The next advance in firearm design was the snaplock, which used flint striking steel to generate the spark. The flint is held in a rotating, spring-loaded arm called the cock. This is held cocked by a latch and released by a lever or trigger. The steel is curved and hinged. This accommodates the flint's arc, maintaining contact with the steel. The spark produced is directed downward into the flash pan. The snaphance incorporates a mechanism to slide the pan cover forward at the moment of firing. The doglock incorporates a second latch (or dog) as a safety mechanism that engages the cock in a halfway position, or half-cock. The dog is independent of the trigger. The dog is only released when the lock is brought to the full-cock position. The miquelet lock is the penultimate of the flint-sparking locks. It has an L-shaped frizzen, the base of which covers the flash pan and is hinged forward of the pan. The flint strikes against the upright of the "L" and flips the frizzen forward, revealing the pan to the sparks created. The miquelet lock also has a half-cock mechanism similar in function but differing in operation from the doglock.
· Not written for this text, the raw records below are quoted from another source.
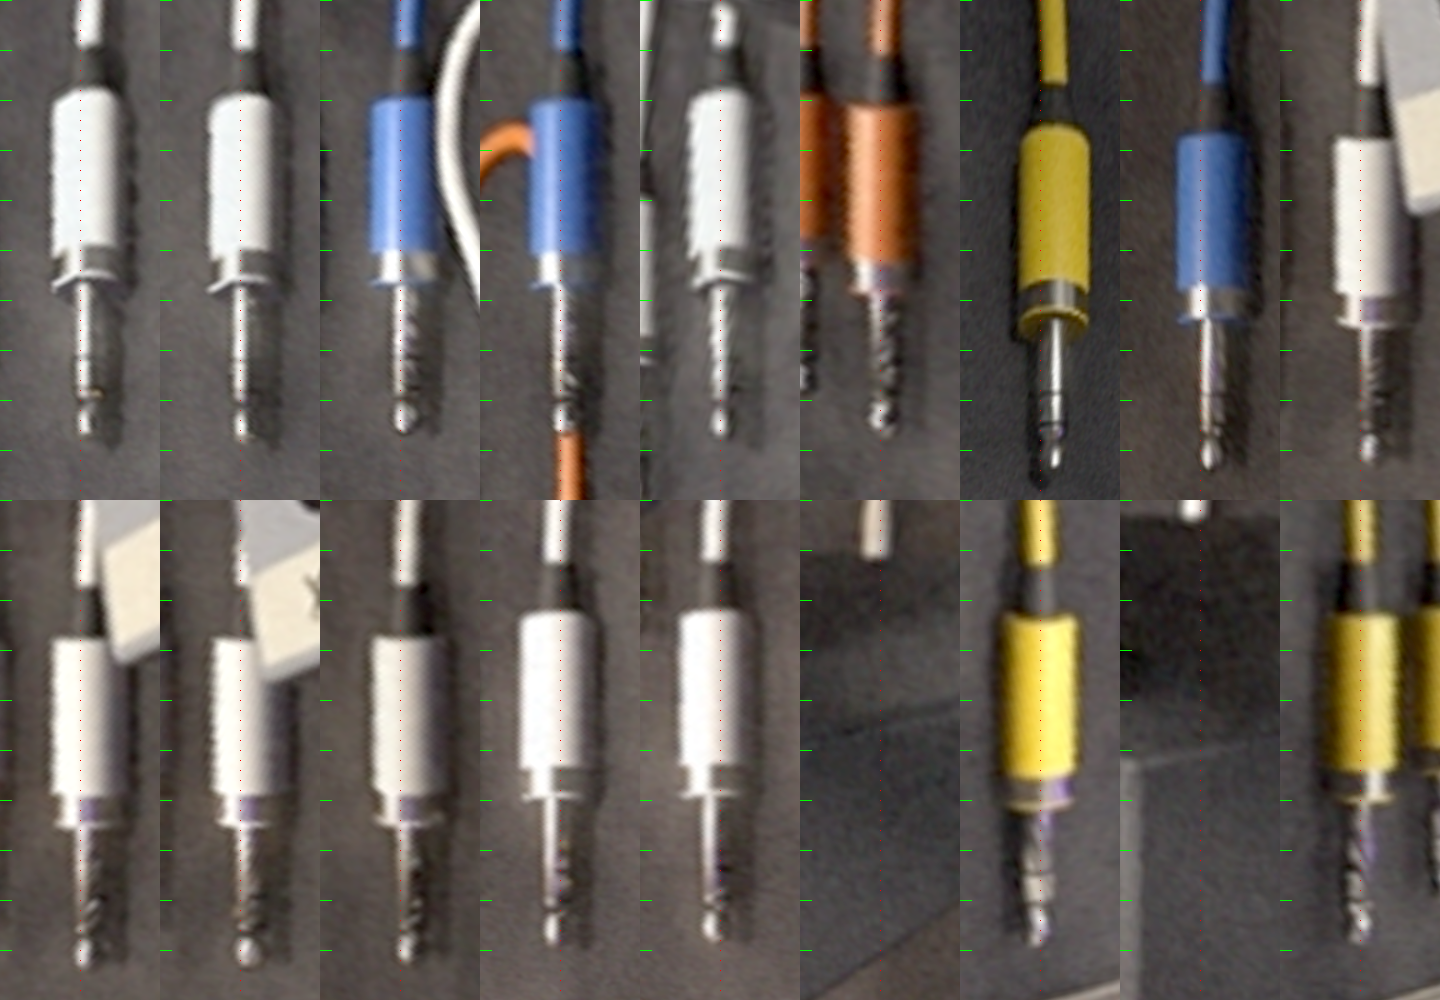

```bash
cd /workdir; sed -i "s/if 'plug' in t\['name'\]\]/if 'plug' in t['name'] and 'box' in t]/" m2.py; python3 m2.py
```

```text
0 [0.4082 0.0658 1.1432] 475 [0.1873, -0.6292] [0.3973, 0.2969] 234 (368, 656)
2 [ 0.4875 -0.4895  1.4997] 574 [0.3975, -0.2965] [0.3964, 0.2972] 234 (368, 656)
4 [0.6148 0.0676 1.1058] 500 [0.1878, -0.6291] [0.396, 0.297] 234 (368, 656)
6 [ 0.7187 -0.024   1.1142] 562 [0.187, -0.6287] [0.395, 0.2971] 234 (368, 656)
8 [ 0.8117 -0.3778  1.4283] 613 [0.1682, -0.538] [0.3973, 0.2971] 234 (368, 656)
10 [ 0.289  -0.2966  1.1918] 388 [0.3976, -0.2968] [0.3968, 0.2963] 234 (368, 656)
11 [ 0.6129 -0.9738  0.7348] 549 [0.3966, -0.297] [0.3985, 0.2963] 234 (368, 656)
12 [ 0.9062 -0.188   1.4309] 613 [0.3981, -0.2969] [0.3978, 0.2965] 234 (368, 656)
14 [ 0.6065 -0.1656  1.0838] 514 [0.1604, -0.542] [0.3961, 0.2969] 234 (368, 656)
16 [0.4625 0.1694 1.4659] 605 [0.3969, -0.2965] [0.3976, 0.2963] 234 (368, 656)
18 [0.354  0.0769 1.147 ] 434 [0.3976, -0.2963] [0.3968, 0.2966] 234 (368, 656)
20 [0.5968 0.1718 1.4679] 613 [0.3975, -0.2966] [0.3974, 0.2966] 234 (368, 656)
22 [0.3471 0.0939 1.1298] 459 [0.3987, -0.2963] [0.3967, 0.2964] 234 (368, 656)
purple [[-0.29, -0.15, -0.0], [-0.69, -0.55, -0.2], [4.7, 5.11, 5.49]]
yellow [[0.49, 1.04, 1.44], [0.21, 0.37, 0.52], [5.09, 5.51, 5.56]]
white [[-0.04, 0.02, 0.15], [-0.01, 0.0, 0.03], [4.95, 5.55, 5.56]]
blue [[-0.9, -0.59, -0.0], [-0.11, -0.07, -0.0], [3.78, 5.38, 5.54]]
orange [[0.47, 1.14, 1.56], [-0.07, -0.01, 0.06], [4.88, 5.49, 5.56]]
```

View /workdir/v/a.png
The flintlock is also referred to as the true flintlock to distinguish it from other flint-sparking mechanisms. It is also known as the French lock. It uses a frizzen similar to the miquelet lock and has a half-cock position. The distinction between the two locks is that the flintlock uses a single vertical sear to latch the cock in both the cocked and half-cocked positions. The sear is a lever that pivots in the vertical plane perpendicular to the axis of rotation of the cock and acts much like a pawl engaging the catch points of a ratchet gear. The tumbler is similar in function to a ratchet gear. It is mounted on the inside of the lock-plate and has two catch-points corresponding to the half-cocked and full-cocked positions. The half-cock catch-point is a V-notch into which the sear fits and cannot be levered away by the trigger to disengage the tumbler.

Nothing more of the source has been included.